After an apprenticeship levy so that firms “get back more than they put in” was announced by chancellor George Osborne during the Summer Budget on 8 July, more detail has been provided on how it will shape up.
The prime minister hopes the levy will “level the playing field” so that each and every big company plays a part in providing a “new generation” of skilled apprentices and training blueprints.
Employers throughout England are being asked for views on the introduction of the apprenticeship levy – seeking opinion on how it will be paid, how the funding will be spent, how to make sure that employers paying the levy have the opportunity to get more than is put in and how best to give employers control of apprenticeships.
The levy is expected to be introduced in 2017, and is said to be a core component in the government’s plans to produce a further three million apprenticeships by 2020. Already in place in countries including Denmark and South Korea, the levy is predicted to bolster Britain’s poor productivity as well.
Furthermore, from 1 September 2015, all bids for government contracts worth more than £10m will have to show a “clear commitment” to apprenticeships. This means employers will be expected to demonstrate a “reasonable proportion” of the workforce are in an apprenticeship or formal training programme.
In an effort to improve the quality of apprenticeships, so-called “industry standards” are being introduced. The standards have been derived from the group of Trailblazers spanning sectors such as fashion and nuclear.
Prime Minister David Cameron said: “The greatest asset any employer has is their workforce. And by investing in them, they are investing in the success and future of their business.

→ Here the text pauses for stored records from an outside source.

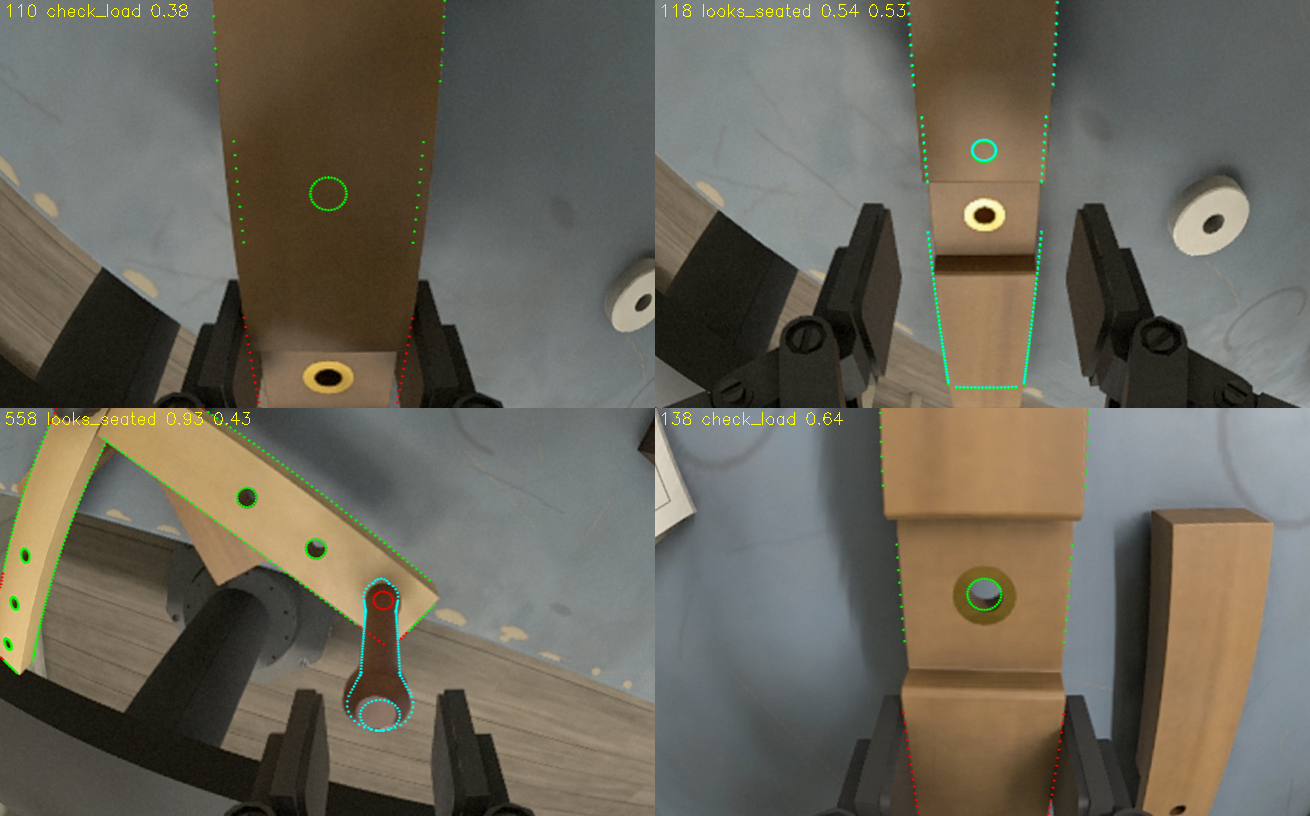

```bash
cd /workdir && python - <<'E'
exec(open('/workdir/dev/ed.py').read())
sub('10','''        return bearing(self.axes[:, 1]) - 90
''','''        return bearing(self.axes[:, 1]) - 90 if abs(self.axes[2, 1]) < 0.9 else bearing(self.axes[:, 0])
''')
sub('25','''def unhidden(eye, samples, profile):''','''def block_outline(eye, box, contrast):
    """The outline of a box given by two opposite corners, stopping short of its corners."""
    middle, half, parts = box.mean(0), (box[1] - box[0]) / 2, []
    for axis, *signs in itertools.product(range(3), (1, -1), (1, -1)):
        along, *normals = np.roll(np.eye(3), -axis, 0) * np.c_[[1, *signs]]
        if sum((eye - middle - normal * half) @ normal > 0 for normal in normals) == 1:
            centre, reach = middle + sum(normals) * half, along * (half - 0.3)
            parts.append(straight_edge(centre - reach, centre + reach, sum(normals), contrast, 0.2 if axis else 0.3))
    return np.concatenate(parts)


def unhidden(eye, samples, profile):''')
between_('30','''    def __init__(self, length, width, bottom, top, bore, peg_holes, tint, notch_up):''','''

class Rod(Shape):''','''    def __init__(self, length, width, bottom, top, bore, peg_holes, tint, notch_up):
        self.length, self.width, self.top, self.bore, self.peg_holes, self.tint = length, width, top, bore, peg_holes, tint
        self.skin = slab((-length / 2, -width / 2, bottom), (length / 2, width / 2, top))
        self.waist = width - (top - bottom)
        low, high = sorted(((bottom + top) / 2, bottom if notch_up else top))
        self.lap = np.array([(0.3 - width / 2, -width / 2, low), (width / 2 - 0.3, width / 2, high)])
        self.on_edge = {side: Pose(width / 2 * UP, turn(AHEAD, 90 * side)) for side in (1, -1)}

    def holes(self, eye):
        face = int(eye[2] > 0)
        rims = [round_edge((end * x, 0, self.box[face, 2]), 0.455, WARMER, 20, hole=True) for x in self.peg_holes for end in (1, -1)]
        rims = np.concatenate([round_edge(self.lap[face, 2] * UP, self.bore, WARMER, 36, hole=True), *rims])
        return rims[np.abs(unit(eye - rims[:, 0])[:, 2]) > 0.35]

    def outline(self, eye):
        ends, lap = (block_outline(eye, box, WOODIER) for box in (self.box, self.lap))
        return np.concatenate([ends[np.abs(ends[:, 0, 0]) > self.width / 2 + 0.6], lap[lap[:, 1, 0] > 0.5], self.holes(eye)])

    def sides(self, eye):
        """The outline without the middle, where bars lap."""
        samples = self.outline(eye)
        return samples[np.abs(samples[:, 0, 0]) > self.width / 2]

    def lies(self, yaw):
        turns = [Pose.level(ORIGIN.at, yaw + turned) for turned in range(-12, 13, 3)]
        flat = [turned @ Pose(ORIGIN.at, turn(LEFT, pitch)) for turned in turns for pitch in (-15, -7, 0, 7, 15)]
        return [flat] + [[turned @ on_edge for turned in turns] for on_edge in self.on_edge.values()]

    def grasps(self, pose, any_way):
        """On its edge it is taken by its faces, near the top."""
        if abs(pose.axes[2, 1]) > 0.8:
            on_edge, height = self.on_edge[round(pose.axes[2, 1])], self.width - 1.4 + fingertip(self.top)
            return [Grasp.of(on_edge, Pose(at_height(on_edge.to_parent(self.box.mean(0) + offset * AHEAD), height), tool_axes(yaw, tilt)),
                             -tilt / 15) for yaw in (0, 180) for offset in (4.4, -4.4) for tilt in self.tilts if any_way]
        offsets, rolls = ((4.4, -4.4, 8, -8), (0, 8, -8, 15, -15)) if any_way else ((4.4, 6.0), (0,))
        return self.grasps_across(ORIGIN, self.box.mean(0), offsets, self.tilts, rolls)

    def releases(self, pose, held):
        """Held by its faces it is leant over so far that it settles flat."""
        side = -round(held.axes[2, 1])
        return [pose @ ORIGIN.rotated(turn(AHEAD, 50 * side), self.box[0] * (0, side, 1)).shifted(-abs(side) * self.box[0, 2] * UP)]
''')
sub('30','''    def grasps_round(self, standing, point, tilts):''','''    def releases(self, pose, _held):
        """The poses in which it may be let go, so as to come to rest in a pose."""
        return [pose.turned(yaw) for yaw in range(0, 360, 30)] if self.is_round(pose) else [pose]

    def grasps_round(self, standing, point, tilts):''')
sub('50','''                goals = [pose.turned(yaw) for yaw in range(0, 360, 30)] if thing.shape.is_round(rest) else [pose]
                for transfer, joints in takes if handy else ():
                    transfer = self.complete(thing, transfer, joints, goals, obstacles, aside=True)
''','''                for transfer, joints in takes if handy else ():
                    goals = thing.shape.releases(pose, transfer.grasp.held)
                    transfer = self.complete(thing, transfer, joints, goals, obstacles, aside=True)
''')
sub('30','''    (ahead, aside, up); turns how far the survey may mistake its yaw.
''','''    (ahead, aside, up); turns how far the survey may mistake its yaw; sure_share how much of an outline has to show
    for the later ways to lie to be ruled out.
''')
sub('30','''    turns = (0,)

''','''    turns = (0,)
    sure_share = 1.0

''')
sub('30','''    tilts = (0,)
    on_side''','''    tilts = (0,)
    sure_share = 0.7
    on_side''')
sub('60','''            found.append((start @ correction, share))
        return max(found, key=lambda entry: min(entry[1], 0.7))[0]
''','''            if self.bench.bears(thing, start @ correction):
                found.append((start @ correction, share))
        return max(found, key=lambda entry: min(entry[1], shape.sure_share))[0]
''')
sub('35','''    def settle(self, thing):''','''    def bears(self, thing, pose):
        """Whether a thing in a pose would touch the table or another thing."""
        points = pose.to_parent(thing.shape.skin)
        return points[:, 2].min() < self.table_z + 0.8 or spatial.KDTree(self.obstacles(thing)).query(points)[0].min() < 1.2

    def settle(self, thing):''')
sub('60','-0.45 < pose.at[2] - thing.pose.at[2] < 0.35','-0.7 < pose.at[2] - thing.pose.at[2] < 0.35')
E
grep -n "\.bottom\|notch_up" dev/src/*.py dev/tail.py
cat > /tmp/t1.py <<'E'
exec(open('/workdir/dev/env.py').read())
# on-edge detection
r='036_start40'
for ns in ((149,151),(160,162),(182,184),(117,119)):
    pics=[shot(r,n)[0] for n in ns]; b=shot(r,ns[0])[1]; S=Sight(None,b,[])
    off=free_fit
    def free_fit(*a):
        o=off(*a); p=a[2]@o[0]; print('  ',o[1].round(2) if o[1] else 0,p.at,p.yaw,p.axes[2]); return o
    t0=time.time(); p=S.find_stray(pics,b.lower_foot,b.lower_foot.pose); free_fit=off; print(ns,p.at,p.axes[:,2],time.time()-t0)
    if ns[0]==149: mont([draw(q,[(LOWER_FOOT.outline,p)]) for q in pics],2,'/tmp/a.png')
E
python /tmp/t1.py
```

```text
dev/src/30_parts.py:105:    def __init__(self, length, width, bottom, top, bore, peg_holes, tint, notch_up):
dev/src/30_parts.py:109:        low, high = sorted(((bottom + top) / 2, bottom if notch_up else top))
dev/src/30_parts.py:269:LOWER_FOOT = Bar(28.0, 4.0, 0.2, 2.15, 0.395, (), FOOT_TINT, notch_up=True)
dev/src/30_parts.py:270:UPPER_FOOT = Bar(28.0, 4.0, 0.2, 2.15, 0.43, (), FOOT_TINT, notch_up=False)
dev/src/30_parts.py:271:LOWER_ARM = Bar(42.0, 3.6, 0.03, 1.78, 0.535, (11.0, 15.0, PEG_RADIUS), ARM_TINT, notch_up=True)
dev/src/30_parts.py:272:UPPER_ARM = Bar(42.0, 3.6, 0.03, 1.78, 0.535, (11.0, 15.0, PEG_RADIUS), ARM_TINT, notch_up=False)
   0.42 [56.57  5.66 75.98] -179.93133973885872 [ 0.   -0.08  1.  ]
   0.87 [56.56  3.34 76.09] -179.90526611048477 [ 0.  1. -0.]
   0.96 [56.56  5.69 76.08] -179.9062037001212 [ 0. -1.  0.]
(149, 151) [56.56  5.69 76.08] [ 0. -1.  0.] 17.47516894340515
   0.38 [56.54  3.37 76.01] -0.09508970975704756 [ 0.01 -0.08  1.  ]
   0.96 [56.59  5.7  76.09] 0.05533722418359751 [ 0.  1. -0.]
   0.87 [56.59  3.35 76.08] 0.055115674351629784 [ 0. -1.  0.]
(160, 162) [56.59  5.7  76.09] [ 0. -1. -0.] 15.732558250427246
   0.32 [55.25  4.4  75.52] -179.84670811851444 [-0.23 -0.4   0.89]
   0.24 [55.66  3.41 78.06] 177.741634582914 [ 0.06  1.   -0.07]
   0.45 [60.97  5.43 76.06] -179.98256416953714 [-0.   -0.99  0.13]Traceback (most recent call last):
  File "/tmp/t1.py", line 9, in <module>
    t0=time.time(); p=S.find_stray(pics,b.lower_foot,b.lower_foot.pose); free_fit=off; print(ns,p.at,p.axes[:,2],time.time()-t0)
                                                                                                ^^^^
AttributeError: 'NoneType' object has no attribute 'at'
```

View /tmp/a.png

“As a One Nation government, we are committed to supporting three million quality apprenticeships over the next five years – to help strengthen our economy, deliver the skills that employers need and give millions more hardworking people financial security and a brighter future.”
Read more about apprenticeships:
- Boosting UK productivity: Raising the skills gap through apprenticeships and new institutions
- Premier League club Chelsea unites football coaching with accountancy apprenticeships
- Government’s apprenticeship drive hits the capital markets
The 5% Club is a business-led network of employers which committee to getting a minimum of five per cent of the the workforce from apprenticeship and training schemes inside the next five years. The 100th member of the club has just been revealed, joining the likes of KPMG and Vision Express.
Nigel Whitehead, group MD for Programmes & Support at BAE Systems, said: “As one of the largest employers of apprentices in the UK, we welcome the government’s continued commitment to encourage quality apprenticeships.
“We recognise the valuable contribution that apprentices make to our business, reflected by the fact that we will recruit more than 800 apprentices this year, including those we train for SMEs and companies in our supply chain. We value the opportunity to work with government to help design and implement the apprenticeship levy.”
The consultation on the apprenticeship levy can be found by visiting the Department for Business, Innovation & Skills website, and runs until 2 October 2015.